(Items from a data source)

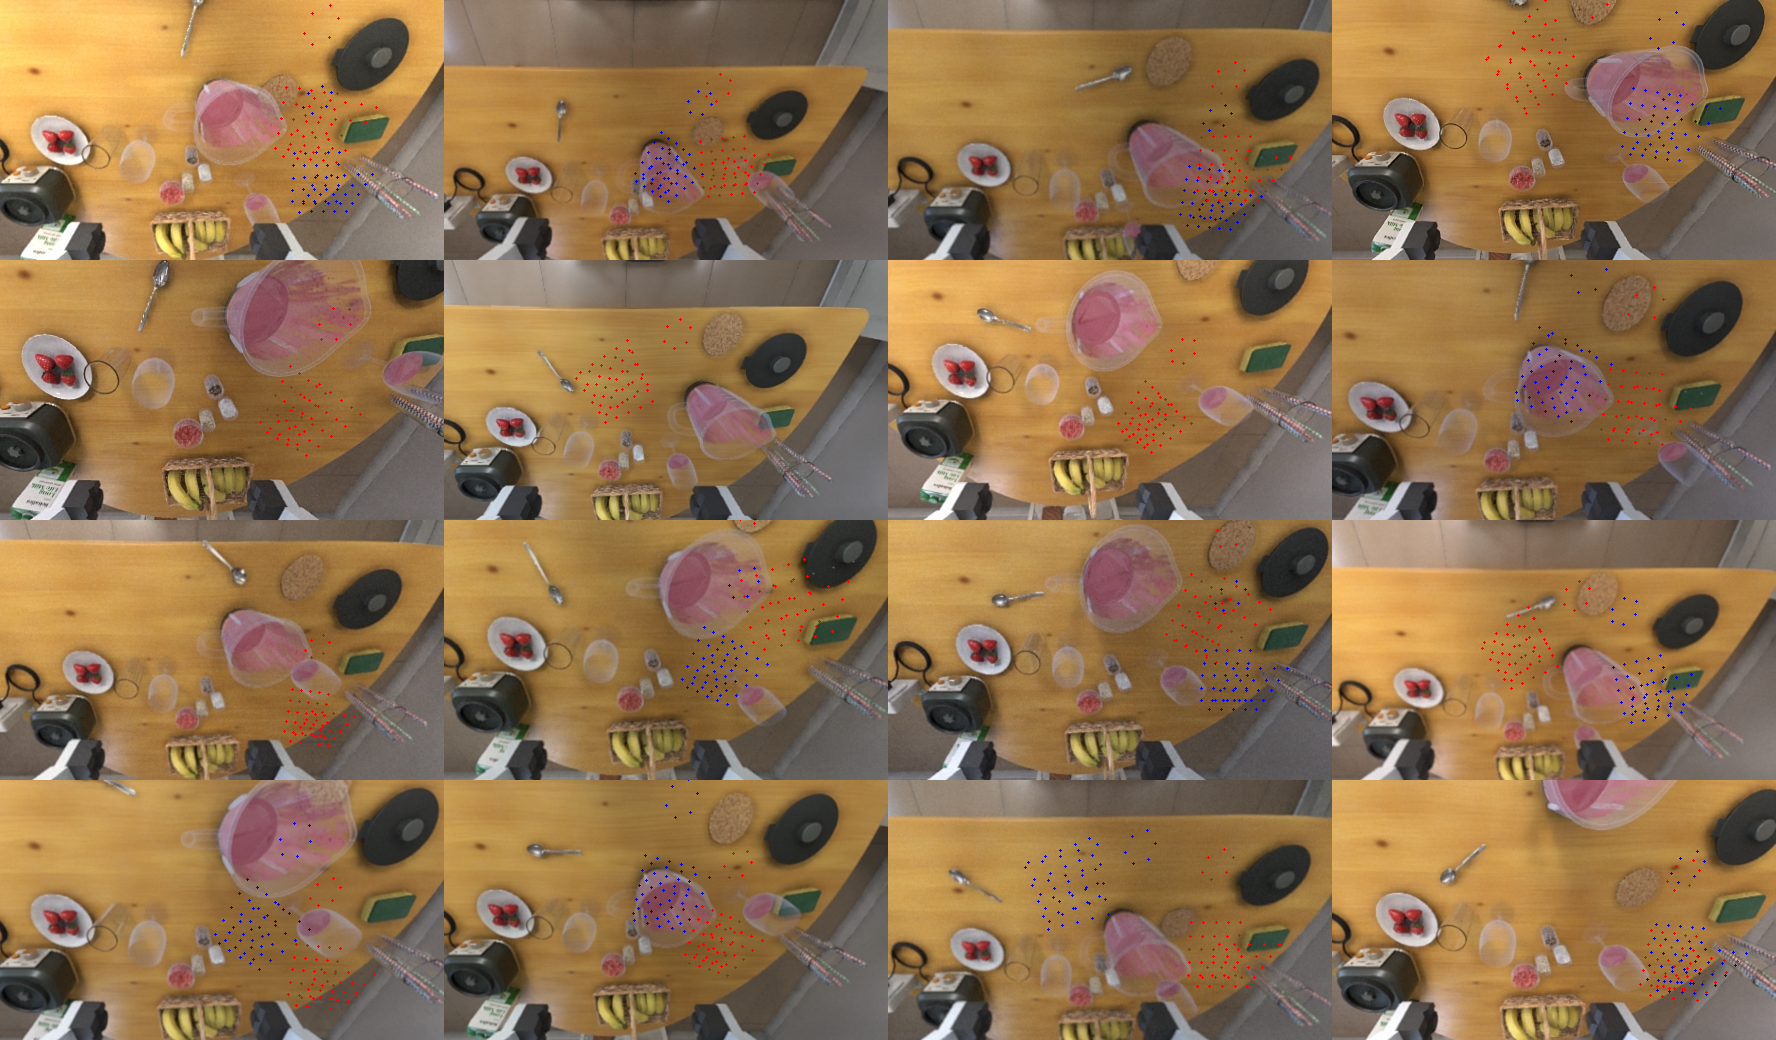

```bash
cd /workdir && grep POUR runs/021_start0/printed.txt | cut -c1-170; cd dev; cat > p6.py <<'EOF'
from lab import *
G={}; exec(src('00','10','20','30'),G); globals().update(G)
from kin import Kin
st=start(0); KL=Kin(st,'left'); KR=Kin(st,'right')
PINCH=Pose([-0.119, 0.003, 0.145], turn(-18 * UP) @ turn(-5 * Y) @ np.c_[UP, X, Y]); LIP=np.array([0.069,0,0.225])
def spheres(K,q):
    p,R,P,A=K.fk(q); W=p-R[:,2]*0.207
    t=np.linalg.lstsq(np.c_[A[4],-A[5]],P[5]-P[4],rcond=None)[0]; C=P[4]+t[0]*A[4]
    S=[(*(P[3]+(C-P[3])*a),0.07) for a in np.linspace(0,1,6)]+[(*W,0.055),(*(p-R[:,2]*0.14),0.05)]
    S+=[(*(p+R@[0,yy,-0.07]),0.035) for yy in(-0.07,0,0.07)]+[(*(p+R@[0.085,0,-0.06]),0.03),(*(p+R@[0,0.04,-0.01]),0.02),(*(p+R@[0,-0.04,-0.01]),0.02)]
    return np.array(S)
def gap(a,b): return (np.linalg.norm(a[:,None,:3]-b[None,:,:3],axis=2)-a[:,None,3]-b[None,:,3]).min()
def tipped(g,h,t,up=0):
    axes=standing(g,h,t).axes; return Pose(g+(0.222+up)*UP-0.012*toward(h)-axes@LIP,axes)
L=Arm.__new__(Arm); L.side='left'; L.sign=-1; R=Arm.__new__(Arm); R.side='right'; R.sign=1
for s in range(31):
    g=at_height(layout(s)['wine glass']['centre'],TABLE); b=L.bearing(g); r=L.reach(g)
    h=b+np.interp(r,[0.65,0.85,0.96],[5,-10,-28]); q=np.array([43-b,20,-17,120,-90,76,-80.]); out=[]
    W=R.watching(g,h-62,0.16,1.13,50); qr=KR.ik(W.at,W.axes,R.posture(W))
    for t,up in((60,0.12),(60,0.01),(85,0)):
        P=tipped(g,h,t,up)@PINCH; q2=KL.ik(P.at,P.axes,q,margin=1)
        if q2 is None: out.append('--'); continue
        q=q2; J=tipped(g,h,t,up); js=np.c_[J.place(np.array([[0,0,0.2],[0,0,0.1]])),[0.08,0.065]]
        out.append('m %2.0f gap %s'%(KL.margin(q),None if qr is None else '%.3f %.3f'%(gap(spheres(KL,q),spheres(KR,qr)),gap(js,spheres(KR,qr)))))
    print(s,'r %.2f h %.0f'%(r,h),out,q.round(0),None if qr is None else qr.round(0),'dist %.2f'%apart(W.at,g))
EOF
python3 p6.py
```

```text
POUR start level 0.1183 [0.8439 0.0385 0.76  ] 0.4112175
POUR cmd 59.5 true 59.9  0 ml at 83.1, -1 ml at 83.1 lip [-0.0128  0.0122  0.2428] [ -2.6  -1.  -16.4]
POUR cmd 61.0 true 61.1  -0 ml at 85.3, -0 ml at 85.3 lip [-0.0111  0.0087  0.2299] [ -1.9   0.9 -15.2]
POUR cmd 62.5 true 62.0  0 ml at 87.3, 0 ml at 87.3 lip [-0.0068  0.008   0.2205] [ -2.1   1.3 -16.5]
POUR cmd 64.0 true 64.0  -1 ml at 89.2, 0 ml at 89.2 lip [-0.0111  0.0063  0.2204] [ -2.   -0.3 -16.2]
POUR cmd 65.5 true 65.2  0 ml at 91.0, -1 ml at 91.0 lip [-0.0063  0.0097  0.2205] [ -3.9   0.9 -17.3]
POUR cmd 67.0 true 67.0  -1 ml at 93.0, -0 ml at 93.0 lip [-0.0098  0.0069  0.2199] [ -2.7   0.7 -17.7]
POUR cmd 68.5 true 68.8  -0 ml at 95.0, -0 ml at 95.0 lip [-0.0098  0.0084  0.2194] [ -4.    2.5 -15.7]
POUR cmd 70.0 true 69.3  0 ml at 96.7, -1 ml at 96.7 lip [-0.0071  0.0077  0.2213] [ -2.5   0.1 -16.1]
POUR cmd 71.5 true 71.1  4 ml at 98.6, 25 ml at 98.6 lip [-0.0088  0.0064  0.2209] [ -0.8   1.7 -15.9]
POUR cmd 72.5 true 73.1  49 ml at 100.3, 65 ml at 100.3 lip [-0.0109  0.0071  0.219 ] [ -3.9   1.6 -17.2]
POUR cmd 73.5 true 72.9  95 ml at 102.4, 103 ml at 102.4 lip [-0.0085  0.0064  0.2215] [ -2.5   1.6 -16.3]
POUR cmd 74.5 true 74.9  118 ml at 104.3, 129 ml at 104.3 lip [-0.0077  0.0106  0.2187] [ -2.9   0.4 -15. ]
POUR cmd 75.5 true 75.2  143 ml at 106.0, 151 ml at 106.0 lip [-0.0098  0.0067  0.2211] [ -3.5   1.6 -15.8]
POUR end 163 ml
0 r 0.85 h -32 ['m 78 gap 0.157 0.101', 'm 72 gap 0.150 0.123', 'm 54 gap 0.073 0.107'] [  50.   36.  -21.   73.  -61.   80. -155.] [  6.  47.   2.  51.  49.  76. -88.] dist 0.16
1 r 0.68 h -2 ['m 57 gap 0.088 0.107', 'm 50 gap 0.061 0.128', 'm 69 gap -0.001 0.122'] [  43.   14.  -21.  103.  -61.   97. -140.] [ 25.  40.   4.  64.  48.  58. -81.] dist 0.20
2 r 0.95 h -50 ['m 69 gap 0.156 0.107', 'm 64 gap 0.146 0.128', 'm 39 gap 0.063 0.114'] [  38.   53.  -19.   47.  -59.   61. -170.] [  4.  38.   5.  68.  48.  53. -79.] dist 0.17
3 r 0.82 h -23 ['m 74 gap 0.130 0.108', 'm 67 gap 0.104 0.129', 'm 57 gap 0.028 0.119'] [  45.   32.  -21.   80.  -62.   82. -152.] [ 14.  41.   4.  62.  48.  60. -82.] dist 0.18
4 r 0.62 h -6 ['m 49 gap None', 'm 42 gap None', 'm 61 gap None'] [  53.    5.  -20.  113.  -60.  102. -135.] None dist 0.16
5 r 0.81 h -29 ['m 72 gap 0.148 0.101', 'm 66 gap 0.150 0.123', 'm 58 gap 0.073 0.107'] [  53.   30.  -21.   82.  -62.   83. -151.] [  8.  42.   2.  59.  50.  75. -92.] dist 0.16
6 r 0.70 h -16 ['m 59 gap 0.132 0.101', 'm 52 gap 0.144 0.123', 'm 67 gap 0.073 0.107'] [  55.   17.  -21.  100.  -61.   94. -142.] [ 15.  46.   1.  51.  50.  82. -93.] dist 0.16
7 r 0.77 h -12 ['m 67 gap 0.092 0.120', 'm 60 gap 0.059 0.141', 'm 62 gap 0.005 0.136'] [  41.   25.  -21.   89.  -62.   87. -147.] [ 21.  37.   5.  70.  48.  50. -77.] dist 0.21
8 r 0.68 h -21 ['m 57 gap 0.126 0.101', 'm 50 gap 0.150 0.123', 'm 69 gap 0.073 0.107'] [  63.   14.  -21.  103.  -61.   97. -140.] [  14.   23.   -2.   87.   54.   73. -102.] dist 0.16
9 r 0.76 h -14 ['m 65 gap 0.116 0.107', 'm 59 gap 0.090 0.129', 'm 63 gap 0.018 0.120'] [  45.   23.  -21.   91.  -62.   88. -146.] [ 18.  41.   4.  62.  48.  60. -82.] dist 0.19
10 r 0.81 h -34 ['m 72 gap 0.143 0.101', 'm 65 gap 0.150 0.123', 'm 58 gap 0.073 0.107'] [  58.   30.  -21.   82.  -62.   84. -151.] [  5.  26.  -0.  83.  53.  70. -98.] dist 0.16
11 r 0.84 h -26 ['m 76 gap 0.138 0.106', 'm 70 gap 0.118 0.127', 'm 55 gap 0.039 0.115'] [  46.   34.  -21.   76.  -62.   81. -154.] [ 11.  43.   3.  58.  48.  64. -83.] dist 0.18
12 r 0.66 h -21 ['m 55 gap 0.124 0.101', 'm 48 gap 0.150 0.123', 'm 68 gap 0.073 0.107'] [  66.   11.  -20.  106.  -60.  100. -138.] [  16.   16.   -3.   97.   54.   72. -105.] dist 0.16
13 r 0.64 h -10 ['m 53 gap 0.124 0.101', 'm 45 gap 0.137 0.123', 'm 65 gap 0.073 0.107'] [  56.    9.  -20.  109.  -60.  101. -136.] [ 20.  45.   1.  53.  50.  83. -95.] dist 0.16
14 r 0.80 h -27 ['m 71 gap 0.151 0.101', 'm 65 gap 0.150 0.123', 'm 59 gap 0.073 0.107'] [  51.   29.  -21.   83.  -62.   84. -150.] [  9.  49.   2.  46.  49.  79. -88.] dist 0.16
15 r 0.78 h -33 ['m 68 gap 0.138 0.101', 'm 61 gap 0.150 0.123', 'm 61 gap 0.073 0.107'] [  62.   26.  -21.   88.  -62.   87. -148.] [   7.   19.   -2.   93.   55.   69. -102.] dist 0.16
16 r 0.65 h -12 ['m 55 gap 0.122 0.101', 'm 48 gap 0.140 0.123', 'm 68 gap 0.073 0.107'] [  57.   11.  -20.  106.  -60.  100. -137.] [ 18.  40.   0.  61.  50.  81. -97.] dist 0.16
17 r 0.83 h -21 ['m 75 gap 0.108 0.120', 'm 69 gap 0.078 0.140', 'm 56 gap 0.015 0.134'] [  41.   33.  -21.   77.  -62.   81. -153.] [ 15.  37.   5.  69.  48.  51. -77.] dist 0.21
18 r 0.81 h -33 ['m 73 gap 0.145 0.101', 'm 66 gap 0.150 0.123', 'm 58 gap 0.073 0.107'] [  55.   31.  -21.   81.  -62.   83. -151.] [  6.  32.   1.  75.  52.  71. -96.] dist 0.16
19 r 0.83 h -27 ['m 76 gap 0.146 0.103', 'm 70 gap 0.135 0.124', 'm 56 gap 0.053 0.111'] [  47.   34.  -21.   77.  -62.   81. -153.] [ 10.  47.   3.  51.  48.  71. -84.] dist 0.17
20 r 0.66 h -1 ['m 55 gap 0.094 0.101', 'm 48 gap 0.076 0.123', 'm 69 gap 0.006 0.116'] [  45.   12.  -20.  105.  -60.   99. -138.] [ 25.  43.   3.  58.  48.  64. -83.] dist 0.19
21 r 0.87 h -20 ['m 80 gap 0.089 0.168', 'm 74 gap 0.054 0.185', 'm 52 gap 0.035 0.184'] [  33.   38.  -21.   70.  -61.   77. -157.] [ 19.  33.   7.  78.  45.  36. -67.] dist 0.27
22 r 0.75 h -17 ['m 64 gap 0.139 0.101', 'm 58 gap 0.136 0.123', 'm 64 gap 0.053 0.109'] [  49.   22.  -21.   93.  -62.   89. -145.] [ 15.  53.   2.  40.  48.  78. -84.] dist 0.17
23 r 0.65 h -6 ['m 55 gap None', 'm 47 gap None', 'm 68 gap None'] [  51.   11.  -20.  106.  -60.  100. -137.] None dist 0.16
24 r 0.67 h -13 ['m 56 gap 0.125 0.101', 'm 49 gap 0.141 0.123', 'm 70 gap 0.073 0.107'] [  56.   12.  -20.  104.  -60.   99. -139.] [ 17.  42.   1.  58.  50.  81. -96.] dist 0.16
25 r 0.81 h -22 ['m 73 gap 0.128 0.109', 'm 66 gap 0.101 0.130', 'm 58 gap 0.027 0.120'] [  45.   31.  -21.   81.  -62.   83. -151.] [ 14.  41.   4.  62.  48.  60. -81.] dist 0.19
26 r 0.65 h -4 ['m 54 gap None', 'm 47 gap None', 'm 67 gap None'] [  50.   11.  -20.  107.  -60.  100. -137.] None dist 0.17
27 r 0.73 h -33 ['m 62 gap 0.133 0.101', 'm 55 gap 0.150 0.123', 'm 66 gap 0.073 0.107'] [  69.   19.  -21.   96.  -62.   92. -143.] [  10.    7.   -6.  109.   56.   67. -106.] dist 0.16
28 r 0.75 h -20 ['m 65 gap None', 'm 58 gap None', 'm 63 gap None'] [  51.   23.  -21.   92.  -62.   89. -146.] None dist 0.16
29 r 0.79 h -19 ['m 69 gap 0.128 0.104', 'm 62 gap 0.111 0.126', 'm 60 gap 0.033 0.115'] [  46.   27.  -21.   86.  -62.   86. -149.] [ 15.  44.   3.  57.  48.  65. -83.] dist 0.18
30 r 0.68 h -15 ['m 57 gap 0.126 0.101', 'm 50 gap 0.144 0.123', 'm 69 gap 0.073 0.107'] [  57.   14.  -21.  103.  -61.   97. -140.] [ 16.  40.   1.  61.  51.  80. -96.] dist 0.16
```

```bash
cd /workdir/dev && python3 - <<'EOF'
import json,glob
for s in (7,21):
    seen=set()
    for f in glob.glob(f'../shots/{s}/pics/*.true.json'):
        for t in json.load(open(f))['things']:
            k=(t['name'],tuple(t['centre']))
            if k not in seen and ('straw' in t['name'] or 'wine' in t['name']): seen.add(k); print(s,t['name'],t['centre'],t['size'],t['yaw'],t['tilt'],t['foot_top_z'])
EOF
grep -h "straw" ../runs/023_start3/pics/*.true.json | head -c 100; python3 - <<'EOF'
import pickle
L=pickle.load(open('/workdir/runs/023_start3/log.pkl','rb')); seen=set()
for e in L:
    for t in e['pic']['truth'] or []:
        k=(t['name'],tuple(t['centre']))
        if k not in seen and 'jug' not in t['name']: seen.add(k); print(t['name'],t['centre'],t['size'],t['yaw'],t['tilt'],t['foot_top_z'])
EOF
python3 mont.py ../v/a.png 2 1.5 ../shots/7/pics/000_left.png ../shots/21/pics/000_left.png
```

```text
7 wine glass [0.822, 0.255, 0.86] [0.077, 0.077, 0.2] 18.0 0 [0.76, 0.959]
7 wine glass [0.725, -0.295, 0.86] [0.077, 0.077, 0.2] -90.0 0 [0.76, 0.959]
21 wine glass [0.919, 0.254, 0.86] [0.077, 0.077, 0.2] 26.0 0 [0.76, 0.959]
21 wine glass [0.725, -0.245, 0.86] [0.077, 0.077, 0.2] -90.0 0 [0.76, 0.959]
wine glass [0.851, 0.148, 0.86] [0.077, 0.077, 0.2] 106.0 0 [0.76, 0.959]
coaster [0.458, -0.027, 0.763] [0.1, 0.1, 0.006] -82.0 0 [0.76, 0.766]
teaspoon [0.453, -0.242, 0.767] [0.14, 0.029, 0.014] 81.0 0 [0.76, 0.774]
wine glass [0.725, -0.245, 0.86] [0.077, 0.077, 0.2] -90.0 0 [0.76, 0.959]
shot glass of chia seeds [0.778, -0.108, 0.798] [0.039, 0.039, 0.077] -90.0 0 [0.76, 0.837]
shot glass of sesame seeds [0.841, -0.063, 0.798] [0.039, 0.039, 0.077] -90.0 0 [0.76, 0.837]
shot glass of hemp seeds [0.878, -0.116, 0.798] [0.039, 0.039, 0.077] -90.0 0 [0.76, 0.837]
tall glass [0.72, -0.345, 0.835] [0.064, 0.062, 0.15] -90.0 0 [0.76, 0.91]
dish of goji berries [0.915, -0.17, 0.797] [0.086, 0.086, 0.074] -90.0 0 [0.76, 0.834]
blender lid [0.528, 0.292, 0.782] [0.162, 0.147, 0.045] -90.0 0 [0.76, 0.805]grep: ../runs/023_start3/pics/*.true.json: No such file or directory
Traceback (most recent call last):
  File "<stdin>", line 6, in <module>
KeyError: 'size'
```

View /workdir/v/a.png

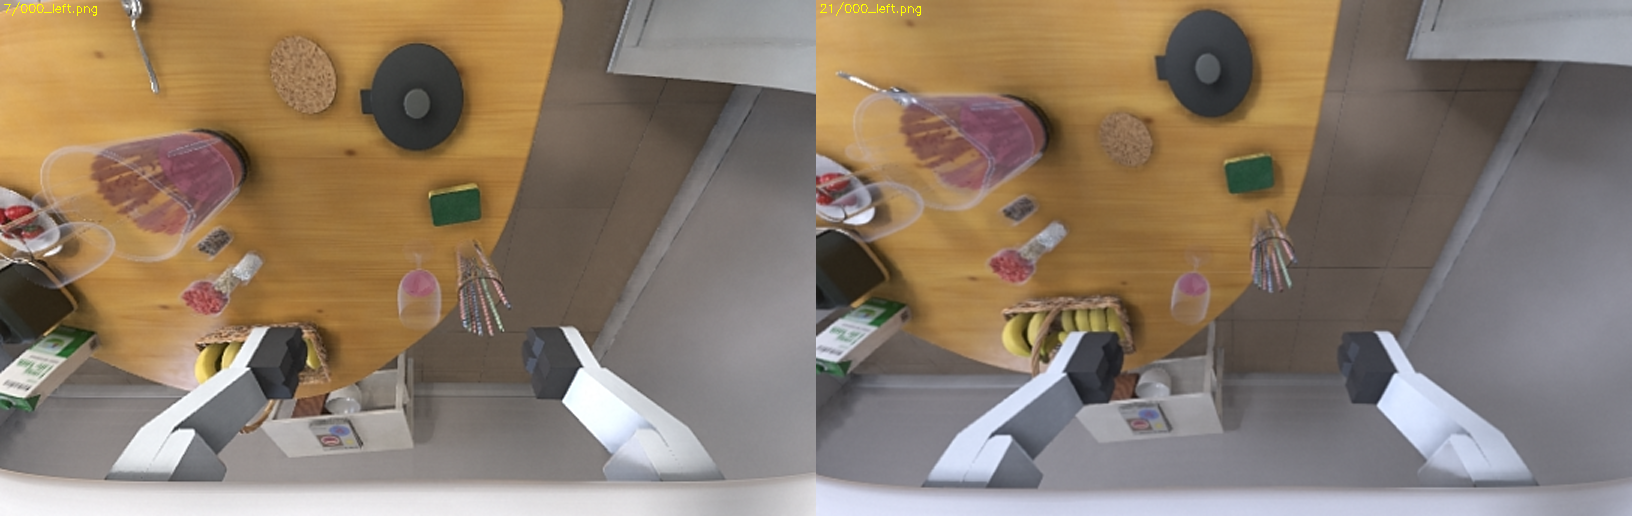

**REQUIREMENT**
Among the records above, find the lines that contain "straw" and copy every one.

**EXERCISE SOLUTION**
            if k not in seen and ('straw' in t['name'] or 'wine' in t['name']): seen.add(k); print(s,t['name'],t['centre'],t['size'],t['yaw'],t['tilt'],t['foot_top_z'])
grep -h "straw" ../runs/023_start3/pics/*.true.json | head -c 100; python3 - <<'EOF'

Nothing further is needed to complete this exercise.